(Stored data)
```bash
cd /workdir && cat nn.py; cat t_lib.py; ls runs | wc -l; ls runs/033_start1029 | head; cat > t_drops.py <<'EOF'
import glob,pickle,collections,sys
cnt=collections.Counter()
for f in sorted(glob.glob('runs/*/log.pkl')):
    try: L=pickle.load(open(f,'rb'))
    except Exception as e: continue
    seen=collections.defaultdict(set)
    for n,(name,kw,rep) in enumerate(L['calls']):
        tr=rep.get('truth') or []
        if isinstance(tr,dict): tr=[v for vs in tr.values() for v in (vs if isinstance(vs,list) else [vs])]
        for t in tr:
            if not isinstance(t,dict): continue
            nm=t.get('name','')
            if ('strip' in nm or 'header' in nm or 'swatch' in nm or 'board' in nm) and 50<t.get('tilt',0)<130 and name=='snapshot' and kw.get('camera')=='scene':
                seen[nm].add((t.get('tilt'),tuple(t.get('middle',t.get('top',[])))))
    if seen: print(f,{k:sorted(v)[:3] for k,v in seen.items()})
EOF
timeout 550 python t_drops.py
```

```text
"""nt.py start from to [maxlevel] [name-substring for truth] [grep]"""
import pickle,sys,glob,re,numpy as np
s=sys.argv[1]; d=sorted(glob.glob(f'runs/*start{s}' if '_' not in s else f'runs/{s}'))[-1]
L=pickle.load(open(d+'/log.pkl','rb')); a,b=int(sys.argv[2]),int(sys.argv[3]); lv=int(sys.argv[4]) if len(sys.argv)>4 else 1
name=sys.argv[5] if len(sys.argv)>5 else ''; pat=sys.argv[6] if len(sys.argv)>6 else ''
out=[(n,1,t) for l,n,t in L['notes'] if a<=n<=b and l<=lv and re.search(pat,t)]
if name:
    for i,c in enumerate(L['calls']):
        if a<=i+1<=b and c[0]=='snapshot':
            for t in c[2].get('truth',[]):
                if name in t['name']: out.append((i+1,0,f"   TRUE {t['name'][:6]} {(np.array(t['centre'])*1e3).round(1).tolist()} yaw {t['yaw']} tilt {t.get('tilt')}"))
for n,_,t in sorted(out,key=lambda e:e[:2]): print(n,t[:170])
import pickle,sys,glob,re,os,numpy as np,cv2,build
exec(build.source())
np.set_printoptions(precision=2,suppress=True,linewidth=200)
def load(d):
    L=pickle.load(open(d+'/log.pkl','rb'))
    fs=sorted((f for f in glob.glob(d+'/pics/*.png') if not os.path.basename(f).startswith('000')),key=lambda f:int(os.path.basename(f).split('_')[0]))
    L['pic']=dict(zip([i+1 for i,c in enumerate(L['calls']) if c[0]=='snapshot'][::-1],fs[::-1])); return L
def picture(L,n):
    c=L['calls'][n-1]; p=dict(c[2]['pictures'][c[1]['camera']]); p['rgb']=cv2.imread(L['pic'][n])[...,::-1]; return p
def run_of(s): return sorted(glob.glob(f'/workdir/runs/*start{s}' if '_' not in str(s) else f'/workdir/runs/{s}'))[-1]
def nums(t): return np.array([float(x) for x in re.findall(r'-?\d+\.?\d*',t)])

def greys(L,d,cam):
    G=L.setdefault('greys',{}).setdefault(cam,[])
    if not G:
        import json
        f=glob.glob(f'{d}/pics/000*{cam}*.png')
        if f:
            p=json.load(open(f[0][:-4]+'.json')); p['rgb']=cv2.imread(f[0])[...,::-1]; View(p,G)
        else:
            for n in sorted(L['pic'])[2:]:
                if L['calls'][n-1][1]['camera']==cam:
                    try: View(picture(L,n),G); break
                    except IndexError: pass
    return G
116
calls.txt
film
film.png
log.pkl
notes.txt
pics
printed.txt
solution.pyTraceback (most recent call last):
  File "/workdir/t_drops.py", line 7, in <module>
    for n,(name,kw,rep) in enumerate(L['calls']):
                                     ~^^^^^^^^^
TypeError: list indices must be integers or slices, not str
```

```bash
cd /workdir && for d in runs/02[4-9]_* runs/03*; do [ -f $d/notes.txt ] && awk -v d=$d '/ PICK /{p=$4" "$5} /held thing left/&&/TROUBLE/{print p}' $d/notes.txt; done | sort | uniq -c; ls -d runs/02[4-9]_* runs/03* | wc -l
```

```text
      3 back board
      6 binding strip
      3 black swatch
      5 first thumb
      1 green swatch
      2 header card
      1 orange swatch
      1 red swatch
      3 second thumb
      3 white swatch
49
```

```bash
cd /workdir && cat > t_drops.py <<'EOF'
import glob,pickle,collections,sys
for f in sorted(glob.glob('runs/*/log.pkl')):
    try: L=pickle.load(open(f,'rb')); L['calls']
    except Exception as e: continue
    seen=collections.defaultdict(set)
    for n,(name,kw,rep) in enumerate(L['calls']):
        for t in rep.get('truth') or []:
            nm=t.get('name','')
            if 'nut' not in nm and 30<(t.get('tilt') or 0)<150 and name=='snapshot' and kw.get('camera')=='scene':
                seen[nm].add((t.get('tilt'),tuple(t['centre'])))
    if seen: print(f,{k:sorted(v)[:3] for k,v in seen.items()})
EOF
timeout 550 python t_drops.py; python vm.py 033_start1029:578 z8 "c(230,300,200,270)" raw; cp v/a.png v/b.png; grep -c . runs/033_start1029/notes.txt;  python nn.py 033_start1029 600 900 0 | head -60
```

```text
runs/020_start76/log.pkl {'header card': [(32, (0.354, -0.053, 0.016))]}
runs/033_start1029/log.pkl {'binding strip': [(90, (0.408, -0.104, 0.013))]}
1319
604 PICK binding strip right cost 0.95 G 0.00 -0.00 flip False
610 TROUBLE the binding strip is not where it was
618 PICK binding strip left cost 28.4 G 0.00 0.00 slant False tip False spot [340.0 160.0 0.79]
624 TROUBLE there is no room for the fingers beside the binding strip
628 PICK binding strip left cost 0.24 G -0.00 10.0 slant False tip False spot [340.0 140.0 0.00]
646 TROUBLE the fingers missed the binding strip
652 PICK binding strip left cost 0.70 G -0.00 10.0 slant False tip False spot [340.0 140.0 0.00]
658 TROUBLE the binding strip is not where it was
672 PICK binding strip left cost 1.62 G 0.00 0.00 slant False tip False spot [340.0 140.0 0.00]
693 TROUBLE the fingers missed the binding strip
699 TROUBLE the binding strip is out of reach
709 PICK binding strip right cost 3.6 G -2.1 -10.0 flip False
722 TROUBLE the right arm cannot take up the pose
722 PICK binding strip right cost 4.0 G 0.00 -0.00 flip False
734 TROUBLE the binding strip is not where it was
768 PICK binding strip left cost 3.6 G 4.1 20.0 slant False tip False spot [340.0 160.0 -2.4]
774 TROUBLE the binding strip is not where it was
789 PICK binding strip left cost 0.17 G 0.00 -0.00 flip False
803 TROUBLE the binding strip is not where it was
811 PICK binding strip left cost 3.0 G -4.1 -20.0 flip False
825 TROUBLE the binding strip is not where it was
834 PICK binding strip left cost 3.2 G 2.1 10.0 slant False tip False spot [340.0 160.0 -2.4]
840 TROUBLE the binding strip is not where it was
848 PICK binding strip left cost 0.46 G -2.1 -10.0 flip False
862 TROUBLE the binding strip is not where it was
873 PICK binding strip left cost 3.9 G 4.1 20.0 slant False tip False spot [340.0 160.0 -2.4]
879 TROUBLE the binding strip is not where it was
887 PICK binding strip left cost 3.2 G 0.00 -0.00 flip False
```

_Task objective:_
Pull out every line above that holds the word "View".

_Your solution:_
            p=json.load(open(f[0][:-4]+'.json')); p['rgb']=cv2.imread(f[0])[...,::-1]; View(p,G)
                    try: View(picture(L,n),G); break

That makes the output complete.